Jim also makes the point—and it's a good one—that killing is contextual. If I kill someone in a Toby book, that's expected. If I kill someone in one of Mira Grant's books, that's practically a legal requirement. But if I kill someone in a Corey book, people are going to be going "Um, w-t-f, over?" and threatening me with sticks. Genre determines a lot of what you can get away with, and what I'm willing to accept as a reader or viewer. I don't like to be blindsided; I don't think anybody does. (This isn't me saying "no deaths in YA," by the way. People will die in the Clady books. Just that the genre really does determine what is and is not okay.)
I will always kill characters. I can't help it. Sometimes the story needs people I care about to die, and sometimes individual stories are just done.
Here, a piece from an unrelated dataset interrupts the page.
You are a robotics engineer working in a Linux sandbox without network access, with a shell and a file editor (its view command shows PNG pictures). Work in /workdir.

I will also always get upset over senseless character deaths, because there's a big, big difference between "this needed to happen" and "I'm the author, that's why."
Thoughts?
January 7 2010, 18:06:58 UTC 7 years ago
PS My new book should be out around the same time as yours :-D :-)
January 7 2010, 23:16:15 UTC 7 years ago
What's your book about?
January 8 2010, 01:46:45 UTC 7 years ago
Caroline age 16 lives on Chroinia, a world which for centuries has worshipped the 12 colors. Though times have changed and most people now think the colors are just legends, the Temple of the Twelve still exists for those who are meant to find it. Caroline becomes a novice there. The 12 colors show themselves to her as men and women - 6 men, 6 women. On each New Moon, one of the colors comes to her with a task that relates to the color (example, Pink wants her to begin to heal her greatest heart wounds.)
If she finishes all 12 tasks, she can become initiated as a Priestess of the Twelve.
In book 2 the one that comes out around the same time as yours, the focus is on Caroline's twin sister. As a 4 year old Serenity wandered off into the woods - and was taken to live with the ancient Clans. There are 12 Clans, one for each of the colors, who try to keep the traditions and old ways alive. They are impoverished, and have to live in hiding as more and more to belong to the Clan is illegal on Chroinia (you are not really considered a citizen unless you leave the Clan). She is given the name Flight, and learns all the history of the Clans, the ways of serving the Twelve that have died off in society. Her family think she is dead... but eventually, she and Caroline find each other again.
You know what... I'd really like to send you a gift copy of them both - consider it a thank you for the hours of enjoyment I got reading your book 0 and will get from the next one ;-). Is there a snail mail PO Box or something I could send a signed copy of them both to? (and can I send my copy of Rosemary and Rue along with it for you to sign - I'd include return postage ;-) )?